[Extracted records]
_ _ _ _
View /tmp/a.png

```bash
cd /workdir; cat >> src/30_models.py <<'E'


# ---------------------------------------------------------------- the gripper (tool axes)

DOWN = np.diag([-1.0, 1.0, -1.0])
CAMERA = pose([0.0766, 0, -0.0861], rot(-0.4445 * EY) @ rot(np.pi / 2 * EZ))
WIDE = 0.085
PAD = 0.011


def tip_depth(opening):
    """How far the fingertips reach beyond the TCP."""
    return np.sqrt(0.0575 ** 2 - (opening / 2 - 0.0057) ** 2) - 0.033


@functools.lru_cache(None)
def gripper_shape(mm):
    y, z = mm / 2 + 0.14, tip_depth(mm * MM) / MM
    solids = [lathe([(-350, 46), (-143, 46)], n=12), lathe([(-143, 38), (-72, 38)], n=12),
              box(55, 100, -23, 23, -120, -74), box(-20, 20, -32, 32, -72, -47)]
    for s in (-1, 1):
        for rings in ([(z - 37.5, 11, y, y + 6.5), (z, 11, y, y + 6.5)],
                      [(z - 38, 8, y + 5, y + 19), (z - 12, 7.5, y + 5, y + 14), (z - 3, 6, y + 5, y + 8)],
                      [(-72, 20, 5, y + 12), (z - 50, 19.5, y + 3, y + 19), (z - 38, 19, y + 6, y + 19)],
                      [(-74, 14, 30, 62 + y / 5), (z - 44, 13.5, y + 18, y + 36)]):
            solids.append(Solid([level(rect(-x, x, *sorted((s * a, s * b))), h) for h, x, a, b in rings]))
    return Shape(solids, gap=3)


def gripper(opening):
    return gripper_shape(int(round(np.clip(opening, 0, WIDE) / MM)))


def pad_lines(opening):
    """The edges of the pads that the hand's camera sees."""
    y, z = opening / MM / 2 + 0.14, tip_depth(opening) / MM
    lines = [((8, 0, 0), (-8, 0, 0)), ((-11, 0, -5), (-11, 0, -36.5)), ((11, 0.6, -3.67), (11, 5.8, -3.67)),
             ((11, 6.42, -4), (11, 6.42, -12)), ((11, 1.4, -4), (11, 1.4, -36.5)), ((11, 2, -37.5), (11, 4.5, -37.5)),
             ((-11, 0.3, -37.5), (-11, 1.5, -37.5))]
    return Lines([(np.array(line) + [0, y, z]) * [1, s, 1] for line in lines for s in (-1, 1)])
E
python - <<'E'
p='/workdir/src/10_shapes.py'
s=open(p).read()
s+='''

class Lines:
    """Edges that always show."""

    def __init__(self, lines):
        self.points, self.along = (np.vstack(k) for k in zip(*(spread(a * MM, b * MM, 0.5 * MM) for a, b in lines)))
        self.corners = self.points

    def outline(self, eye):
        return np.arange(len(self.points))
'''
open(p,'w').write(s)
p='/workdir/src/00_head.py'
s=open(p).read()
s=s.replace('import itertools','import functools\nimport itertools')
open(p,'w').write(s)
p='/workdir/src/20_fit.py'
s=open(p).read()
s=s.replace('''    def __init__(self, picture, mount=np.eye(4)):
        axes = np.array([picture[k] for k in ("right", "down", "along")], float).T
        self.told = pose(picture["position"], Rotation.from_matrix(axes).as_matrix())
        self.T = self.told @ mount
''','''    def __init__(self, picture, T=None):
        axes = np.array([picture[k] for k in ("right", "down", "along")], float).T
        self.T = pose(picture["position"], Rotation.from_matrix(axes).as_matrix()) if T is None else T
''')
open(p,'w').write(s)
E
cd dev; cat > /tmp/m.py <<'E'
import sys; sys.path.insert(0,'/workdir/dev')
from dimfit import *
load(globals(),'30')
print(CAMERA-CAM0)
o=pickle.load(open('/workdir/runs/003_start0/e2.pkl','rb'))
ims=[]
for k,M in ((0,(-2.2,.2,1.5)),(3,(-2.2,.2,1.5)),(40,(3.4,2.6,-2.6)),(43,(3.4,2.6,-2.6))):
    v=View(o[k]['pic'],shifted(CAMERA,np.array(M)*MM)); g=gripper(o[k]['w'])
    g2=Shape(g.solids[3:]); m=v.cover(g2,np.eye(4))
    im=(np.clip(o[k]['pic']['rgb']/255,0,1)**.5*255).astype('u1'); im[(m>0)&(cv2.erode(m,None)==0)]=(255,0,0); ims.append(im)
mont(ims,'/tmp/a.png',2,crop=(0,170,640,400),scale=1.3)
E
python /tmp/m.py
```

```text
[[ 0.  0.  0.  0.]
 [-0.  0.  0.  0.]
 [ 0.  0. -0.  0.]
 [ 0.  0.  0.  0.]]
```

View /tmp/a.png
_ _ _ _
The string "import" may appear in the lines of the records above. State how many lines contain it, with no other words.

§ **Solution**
3